When they are not denying the existence of the working class, politicians seeking to boost their public credibility like to claim membership of it. On the BBC’s political discussion programme The Andrew Marr Show (23 May 2010), for example, Labour’s Andy Burnham – a self-described socialist – professed his frustration that too few people can access professions such as politics, law and the media, frequently alluding to his own working class ‘background’. Similarly, in a BBC documentary entitled John Prescott: The Class System and Me (2008), John Prescott embarked on a quest to understand the meaning of class, identifying himself as a worker, despite his erstwhile denial of class hierarchies. Tucking into a portion of fish and chips, Prescott averred that his unpretentious meal signalled his proletarian status and claimed that he drew strength from the support he received from ‘ordinary working people’. ‘They give you that succour’, said Prescott, ‘that comfort that comes from solidarity, even though they know I’m in a different kind of world than they are’. Like Josiah Bounderby in Dickens' Hard Times, Prescott presents himself as a humble man of the people, distancing himself from the accusations of luxurious living that once earned him the mocking soubriquet ‘Two Jags’. Yet Prescott does inhabit ‘a different kind of world’ to the working class people whom he claims support him. This is not just a question of his lifestyle choices. Communists understand class as a relation to the means of production, which one class owns and controls and another uses in production. No matter how many chips or pints of beer he consumes, Prescott – who in 2010 accepted a peerage after many years of gamely professing his distaste for such honours – is a part of the apparatus of capitalist political control. We should judge capitalist politicians not by what they say - most of which is, in any case, merely deception and rhetoric - but by what they do. For example, we should judge Prescott not by the regrets he now expresses over the 2003 invasion of Iraq, but by the fact that he voted in support of the attack.

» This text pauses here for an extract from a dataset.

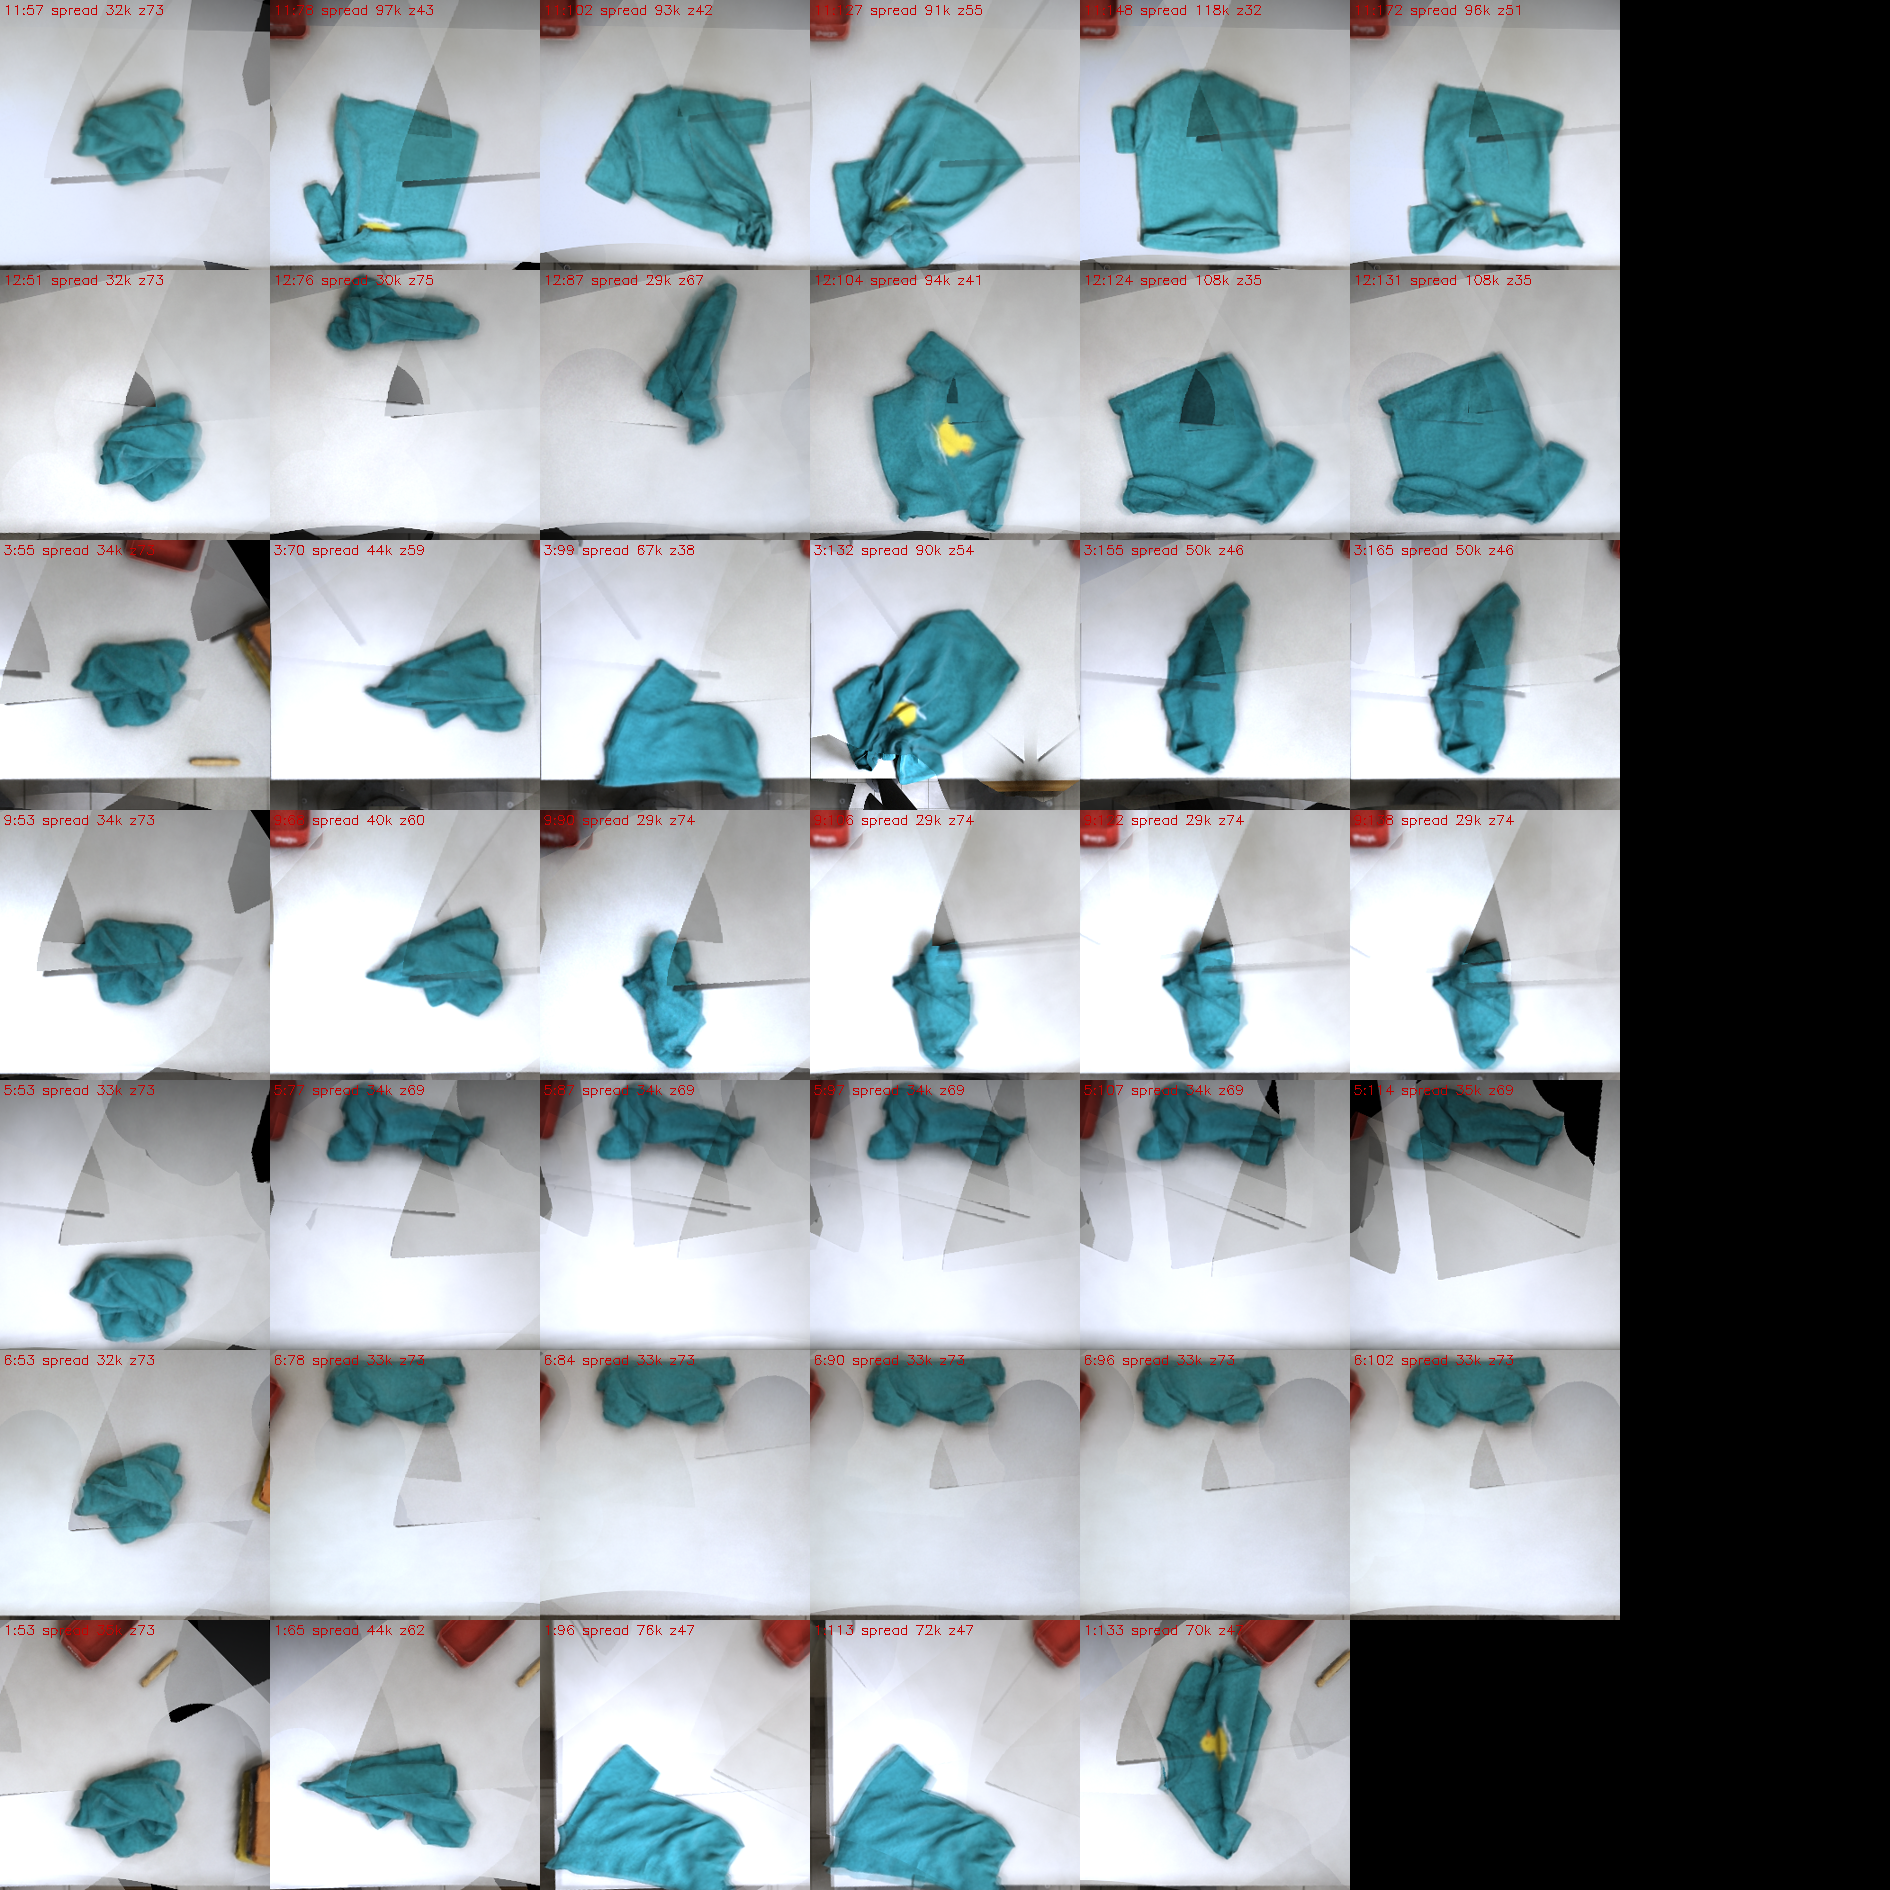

Class is not primarily a matter of one’s accent, consumption habits, place of birth, or whether one performs manual or mental labour. Put simply, the working class is the source of profit for capitalists. It is the dispossessed class: its members have no capital, no control over the overall conditions of their lives and nothing to live upon but their ability to work for a wage. Workers may possess a house and a car and may even have some ‘disposable income’; but they must nevertheless sell their labour power to an employer in return for a wage. Workers’ material interests are to obtain better living and working conditions from capitalists, and ultimately – as the only revolutionary class – to destroy capitalism. The objective of the capitalist, however, is to increase exploitation and profits while reducing costs. Since the conflict between these interests is irreconcilable, the principal propaganda role of the capitalist media is, as Marx and Engels succinctly put it in The German Ideology, to ‘present a particular interest as general or the “general interest” as ruling’. The capitalist media must convince workers that their true interests lie in supporting capitalism (presented as ‘the national interest’) and that the interests of workers and capitalists are congruous, such that – whether in war, industrial action, economic or environmental crisis – we are ‘all in it together’. We are not.